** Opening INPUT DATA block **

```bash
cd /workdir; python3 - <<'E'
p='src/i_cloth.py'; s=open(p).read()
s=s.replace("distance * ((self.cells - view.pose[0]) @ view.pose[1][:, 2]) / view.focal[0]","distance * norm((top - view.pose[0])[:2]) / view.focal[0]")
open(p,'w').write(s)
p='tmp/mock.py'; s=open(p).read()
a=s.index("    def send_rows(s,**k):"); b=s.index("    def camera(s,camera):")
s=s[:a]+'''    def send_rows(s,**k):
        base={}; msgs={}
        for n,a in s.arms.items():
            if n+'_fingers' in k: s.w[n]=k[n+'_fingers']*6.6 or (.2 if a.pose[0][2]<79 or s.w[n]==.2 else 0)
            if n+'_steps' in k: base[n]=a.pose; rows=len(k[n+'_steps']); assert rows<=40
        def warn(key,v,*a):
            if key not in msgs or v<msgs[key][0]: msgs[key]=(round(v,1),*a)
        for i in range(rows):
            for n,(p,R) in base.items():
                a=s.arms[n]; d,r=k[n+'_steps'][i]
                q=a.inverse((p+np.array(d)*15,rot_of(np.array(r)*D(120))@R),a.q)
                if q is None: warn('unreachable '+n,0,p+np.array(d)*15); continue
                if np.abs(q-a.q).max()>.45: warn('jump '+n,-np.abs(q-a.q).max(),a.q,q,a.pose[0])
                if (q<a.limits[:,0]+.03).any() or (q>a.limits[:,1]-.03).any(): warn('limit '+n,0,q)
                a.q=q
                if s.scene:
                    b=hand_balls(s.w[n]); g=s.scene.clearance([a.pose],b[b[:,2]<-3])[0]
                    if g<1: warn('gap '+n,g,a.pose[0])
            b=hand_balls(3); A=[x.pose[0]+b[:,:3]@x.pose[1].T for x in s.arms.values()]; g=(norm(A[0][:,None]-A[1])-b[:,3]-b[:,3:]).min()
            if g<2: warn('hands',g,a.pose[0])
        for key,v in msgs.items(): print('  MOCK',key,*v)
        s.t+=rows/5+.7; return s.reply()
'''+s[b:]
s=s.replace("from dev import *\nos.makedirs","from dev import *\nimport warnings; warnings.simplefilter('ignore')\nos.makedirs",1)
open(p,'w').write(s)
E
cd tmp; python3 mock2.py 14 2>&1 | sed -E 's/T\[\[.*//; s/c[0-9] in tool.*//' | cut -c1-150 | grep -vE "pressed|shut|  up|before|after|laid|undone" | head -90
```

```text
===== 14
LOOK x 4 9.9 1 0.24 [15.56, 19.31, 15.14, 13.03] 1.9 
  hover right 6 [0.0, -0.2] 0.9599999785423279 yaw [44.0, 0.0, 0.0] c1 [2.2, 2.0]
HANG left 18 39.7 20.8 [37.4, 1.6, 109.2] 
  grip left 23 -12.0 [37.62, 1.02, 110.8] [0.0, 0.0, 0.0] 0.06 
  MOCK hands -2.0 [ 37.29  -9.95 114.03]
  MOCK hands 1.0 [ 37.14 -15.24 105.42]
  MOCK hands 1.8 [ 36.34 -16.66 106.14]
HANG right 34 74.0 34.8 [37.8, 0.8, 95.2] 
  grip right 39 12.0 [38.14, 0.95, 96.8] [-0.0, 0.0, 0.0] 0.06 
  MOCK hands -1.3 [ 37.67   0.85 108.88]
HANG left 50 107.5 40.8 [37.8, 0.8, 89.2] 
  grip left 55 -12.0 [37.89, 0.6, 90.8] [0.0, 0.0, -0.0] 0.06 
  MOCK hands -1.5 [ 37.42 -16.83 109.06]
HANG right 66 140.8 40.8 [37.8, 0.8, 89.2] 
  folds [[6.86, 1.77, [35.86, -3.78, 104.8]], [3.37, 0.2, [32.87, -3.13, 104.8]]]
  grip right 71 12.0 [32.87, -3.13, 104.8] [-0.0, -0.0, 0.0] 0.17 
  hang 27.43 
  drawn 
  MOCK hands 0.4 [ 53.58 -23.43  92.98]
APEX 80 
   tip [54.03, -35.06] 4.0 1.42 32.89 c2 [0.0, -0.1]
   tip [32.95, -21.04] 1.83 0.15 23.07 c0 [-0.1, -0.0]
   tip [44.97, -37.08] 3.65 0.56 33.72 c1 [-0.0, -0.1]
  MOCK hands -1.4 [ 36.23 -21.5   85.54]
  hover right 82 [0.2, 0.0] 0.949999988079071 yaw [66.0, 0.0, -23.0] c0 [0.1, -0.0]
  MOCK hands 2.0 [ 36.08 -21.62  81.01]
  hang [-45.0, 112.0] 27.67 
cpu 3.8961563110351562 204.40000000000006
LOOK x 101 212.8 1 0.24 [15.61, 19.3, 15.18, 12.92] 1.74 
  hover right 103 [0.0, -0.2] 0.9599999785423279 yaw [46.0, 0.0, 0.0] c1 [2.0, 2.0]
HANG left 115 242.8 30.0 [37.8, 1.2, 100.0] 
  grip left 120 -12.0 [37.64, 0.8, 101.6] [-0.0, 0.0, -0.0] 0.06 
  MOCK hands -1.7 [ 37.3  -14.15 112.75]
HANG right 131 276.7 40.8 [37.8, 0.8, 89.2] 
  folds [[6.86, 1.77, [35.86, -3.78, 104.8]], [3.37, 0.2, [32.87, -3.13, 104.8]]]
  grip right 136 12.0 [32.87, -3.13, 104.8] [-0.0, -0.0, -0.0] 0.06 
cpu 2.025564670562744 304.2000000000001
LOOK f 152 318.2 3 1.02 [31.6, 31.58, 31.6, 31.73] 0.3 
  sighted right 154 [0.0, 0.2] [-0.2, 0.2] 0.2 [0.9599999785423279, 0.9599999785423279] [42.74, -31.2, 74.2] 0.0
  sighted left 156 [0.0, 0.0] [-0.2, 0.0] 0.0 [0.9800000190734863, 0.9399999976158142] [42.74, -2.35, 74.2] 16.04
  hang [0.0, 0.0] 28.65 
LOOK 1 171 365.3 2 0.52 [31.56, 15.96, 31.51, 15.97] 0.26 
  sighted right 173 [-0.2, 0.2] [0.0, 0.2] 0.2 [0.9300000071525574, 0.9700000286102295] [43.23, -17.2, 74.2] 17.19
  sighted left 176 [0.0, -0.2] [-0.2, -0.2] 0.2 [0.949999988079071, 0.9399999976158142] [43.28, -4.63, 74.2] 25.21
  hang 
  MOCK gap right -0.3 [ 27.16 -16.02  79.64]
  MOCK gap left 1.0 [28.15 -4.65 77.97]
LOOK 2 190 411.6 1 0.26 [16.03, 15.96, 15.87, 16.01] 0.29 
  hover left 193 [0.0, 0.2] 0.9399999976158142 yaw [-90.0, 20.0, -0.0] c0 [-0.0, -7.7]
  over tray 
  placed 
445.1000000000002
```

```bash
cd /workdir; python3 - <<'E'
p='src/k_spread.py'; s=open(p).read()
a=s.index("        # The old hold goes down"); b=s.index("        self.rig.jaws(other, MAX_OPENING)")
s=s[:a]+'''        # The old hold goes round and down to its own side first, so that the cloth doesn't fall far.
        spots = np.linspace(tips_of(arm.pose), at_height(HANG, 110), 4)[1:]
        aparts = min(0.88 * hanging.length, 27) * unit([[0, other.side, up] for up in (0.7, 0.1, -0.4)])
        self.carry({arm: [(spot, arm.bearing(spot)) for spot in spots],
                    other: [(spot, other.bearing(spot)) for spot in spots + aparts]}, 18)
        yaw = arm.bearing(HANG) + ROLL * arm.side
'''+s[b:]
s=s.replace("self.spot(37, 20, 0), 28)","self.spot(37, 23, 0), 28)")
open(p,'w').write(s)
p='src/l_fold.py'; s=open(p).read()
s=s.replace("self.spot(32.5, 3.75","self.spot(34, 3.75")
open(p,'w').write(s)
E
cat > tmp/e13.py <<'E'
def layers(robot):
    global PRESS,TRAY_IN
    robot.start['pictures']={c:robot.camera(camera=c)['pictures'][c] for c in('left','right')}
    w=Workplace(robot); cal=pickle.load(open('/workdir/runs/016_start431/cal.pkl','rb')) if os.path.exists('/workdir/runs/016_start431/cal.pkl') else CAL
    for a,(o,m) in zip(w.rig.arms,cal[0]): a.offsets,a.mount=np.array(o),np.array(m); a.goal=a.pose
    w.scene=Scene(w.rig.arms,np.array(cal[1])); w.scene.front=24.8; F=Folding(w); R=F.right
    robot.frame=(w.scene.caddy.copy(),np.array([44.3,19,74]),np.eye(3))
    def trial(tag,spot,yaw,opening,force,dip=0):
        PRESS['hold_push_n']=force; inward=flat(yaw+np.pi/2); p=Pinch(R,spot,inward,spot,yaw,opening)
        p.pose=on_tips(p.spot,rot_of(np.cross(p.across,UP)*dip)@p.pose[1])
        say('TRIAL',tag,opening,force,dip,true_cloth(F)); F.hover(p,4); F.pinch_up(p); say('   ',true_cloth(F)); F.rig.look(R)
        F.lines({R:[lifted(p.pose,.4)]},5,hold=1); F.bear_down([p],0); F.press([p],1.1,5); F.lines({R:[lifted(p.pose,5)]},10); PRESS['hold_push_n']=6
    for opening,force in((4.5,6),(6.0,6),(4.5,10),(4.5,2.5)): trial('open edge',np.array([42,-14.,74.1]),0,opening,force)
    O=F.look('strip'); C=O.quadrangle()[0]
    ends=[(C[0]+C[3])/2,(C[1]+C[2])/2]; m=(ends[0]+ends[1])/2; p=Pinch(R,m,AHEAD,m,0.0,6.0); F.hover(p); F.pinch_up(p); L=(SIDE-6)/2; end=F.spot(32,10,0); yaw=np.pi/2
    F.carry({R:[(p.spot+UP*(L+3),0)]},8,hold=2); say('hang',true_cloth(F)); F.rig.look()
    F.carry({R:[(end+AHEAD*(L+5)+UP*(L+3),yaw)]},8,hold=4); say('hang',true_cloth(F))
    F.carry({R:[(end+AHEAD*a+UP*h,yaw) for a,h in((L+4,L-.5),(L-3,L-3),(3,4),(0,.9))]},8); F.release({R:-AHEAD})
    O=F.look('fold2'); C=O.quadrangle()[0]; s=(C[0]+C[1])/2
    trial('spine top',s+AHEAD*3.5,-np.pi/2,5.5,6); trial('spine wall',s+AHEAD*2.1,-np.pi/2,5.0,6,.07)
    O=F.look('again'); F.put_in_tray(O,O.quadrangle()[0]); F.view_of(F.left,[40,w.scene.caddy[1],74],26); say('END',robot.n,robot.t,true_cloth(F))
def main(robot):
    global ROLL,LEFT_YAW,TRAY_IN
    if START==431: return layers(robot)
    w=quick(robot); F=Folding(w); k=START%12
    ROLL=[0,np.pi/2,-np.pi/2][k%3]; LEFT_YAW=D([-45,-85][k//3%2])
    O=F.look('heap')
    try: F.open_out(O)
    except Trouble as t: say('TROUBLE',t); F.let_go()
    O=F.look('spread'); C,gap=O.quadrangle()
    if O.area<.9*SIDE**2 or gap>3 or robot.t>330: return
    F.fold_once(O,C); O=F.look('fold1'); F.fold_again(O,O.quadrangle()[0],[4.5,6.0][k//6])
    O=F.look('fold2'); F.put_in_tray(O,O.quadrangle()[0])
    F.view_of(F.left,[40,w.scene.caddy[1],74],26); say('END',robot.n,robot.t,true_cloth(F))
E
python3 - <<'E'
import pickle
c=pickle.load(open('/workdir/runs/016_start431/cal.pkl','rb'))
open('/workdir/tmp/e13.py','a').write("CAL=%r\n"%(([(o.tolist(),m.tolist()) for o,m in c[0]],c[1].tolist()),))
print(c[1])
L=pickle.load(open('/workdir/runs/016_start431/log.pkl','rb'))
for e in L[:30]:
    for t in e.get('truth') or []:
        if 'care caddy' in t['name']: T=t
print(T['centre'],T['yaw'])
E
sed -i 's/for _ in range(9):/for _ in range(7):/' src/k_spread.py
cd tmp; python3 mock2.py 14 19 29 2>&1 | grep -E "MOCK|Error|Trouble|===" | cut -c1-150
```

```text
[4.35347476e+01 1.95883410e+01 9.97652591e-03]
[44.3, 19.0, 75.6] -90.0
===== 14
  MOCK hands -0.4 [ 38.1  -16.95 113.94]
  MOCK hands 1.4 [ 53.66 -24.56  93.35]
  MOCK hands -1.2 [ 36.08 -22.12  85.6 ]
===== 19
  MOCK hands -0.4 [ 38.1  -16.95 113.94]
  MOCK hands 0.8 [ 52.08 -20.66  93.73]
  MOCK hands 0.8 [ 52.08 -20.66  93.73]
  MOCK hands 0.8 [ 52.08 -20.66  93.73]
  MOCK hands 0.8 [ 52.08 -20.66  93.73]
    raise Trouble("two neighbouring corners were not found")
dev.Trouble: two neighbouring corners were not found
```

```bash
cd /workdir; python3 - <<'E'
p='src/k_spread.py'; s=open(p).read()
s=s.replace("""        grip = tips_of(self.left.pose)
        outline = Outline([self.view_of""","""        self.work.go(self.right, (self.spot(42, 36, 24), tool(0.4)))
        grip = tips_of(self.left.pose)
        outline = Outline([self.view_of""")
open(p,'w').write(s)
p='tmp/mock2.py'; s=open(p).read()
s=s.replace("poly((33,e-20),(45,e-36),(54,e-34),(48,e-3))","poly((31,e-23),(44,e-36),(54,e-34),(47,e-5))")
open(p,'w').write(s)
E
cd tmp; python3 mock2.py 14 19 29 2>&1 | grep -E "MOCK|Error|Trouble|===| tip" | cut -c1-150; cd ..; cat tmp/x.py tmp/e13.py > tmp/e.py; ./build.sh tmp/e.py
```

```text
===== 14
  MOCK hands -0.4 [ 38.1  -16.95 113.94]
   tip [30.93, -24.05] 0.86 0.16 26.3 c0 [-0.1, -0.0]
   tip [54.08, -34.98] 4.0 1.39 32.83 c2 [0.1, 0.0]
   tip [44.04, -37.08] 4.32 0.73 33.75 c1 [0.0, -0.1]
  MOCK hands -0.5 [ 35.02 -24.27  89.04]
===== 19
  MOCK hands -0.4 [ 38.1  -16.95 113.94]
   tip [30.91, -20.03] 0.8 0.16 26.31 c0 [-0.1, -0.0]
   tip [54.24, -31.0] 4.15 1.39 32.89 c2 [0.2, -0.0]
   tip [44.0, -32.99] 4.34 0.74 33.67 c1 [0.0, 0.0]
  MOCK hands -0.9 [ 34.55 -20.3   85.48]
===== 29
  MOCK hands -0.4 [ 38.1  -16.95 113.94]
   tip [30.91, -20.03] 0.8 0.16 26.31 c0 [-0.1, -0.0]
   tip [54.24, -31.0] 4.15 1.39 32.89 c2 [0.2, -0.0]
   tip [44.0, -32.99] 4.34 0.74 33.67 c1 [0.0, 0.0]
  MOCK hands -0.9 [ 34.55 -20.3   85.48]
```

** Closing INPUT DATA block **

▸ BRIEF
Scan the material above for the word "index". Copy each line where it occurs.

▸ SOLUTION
a=s.index("    def send_rows(s,**k):"); b=s.index("    def camera(s,camera):")
a=s.index("        # The old hold goes down"); b=s.index("        self.rig.jaws(other, MAX_OPENING)")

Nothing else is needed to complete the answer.